Meu avô fez outra pausa, e eu pude perceber que essa história o havia afetado profundamente desde que a ouviu pela primeira vez.
"Seja como for... a besta que havia perseguido seu bisavô Karl permaneceu bem ao lado da árvore. Ele mal conseguia vê-la por causa da névoa, mas permaneceu imóvel, sem ousar se mexer. Ele desviou o olhar da besta para que ela não pudesse ouvir sua respiração, e quando achou que ela havia ido embora, olhou de volta para o chão. A besta o encarou diretamente e não se moveu um centímetro. Foi como se o tempo tivesse parado brevemente, e meu pai mal conseguia se mexer de medo. Ele tentou me descrever naquela época, mas eu nunca consegui entender totalmente a partir de sua descrição... como ele me disse, ela parecia um grande centauro com chifres pequenos e braços excessivamente longos, semelhantes aos de um humano. Sua cabeça se assemelhava a um demônio de uma lenda antiga. Ele mal conseguia acreditar no que via e murmurou uma oração silenciosamente, fazendo com que a besta hesitasse. Ela emitiu seu grito estridente mais uma vez e desapareceu na escura né que voa. Quando ele teve certeza de que a besta havia ido embora, permaneceu empoleirado na árvore por mais três horas até finalmente ouvir soldados alemães chamando seu nome. Ele correu até eles imediatamente, mas já não era mais o mesmo que antes. Eles o transferiram para uma frente diferente, mas quando o encontraram encolhido e soluçando em um celeiro abandonado, tinham certeza de que ele havia perdido sua sanidade. Ele foi levado para um hospital psiquiátrico antes do fim da guerra, e permaneceu sem resposta até o final da guerra. Depois da guerra, ele melhorou, conheceu minha mãe, o que levou ao meu nascimento alguns anos depois."

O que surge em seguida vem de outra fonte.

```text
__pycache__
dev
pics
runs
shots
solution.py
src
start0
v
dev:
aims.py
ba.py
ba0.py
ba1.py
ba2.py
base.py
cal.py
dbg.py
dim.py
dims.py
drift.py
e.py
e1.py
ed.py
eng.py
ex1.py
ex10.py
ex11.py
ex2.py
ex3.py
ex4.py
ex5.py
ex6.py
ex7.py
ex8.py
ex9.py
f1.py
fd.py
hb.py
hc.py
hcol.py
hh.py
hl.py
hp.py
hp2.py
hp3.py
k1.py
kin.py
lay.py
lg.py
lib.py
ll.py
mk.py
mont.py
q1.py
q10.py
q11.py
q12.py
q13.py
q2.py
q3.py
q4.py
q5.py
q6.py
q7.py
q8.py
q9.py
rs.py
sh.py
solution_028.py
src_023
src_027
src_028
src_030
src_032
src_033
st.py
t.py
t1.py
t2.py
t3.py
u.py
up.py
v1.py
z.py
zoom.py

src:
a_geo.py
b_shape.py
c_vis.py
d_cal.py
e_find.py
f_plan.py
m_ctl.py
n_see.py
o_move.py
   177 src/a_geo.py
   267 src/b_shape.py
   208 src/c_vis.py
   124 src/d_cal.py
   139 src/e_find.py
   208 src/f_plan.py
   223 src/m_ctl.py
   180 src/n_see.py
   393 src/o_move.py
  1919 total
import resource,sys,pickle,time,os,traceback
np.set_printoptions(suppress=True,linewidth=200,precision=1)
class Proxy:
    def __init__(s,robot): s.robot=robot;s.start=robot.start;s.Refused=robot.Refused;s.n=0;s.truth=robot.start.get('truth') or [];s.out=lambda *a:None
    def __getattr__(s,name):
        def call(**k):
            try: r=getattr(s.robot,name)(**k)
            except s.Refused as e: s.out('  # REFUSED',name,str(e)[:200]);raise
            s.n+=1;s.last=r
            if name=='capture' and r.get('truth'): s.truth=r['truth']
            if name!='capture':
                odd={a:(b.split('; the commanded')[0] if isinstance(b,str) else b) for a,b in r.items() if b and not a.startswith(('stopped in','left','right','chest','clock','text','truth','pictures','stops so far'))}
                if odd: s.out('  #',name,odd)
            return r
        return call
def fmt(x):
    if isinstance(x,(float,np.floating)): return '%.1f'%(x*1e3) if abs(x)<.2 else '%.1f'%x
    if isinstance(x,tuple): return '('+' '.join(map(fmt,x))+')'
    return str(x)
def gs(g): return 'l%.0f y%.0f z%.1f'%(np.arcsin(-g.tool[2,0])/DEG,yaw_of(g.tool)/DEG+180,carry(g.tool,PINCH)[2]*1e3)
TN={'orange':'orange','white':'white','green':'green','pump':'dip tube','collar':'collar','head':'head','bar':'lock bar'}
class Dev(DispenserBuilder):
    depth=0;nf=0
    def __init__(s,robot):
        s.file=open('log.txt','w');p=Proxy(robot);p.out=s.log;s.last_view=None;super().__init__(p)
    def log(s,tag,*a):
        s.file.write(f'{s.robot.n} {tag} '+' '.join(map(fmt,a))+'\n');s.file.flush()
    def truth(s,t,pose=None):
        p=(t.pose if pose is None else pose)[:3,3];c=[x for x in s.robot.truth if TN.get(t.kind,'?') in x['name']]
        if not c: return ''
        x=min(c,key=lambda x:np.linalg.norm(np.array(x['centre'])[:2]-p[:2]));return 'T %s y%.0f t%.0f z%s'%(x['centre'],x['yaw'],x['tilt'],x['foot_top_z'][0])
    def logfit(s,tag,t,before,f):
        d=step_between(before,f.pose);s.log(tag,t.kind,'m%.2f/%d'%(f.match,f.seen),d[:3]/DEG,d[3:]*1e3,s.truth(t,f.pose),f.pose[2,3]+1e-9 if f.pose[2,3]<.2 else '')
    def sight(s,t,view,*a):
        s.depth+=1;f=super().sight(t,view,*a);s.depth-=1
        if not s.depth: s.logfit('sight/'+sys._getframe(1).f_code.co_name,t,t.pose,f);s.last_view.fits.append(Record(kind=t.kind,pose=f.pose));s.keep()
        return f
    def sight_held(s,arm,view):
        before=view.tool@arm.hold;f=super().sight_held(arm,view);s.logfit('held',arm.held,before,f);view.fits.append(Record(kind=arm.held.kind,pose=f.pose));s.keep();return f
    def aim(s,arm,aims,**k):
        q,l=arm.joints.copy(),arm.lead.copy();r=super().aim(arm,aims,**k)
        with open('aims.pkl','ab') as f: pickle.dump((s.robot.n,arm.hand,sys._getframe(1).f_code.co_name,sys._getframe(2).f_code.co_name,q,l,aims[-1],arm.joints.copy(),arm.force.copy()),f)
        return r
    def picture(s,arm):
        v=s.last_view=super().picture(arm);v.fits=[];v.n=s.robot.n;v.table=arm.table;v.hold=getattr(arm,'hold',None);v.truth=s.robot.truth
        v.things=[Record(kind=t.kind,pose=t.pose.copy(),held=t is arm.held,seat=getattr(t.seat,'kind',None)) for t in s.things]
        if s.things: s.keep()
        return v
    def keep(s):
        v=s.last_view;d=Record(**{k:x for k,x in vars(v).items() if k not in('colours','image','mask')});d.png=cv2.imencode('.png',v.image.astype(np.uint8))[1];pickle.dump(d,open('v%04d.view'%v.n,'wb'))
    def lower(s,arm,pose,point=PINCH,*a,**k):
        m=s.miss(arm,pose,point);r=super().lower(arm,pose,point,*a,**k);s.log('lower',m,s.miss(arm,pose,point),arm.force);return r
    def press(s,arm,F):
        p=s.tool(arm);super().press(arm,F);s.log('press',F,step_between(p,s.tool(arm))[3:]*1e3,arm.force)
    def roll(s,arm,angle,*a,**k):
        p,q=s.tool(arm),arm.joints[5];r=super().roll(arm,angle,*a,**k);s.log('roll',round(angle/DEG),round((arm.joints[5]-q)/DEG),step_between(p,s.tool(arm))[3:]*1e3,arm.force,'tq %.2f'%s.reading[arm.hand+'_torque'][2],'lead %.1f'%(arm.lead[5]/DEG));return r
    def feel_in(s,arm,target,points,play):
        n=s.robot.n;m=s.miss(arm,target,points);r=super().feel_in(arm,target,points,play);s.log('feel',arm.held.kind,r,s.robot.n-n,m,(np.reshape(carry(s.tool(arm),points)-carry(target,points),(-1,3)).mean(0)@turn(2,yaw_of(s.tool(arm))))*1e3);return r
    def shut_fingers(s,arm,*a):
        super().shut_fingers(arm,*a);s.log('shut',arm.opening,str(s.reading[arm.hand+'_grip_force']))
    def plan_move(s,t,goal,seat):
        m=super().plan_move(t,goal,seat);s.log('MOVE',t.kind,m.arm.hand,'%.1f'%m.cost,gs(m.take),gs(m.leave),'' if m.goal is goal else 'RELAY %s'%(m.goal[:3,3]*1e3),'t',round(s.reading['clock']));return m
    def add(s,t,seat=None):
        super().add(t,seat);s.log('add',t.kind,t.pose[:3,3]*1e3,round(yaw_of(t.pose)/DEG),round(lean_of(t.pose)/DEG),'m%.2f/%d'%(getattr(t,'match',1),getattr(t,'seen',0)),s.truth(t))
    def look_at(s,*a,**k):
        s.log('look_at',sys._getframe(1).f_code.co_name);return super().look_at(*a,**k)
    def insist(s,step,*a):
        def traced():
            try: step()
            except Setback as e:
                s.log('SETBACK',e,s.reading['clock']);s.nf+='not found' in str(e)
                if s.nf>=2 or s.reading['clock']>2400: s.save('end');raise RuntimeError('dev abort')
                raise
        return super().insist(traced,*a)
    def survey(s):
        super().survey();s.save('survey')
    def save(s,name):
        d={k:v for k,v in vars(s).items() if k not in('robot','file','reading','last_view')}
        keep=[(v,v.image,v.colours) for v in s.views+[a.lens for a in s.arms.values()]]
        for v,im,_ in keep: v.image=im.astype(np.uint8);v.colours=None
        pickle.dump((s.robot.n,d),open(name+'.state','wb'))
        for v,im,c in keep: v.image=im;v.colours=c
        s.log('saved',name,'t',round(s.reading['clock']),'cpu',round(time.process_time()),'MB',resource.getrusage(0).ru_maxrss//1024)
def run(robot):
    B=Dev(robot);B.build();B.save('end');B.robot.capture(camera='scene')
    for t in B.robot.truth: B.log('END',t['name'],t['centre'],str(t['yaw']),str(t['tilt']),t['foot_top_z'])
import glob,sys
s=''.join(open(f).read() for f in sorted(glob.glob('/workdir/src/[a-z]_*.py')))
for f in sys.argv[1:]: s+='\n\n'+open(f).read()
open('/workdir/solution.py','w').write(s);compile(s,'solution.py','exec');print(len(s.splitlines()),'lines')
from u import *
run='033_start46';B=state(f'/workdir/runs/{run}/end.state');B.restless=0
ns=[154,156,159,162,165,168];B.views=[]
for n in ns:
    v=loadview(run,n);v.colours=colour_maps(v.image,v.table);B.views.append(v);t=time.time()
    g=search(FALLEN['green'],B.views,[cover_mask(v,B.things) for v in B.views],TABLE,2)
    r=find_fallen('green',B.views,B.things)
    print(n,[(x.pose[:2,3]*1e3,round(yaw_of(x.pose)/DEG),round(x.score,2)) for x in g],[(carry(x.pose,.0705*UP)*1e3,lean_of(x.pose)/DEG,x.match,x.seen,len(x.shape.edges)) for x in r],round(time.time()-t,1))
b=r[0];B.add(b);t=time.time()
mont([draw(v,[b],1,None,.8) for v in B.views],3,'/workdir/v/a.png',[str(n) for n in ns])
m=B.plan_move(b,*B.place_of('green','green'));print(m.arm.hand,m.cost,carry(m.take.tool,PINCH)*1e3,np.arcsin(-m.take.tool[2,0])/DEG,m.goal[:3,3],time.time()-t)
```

Meu avô olhou para mim com tristeza, mas logo começou a sorrir novamente.
"Acredite em mim, meu rapaz... nada é pior do que a guerra. Onde o homem encontra a besta, a verdadeira batalha está em curar sua própria alma."
Com essas palavras, meu avô se levantou e pegou um pedaço de bolo. Senti que contar essa história tinha feito bem a ele, e, embora eu me perguntasse o quão verdadeiras essas histórias realmente eram, não pude deixar de me perguntar se poderia haver um lampejo de verdade nelas afinal. Talvez o Bisavô Karl não fosse apenas um homem estranho e idoso?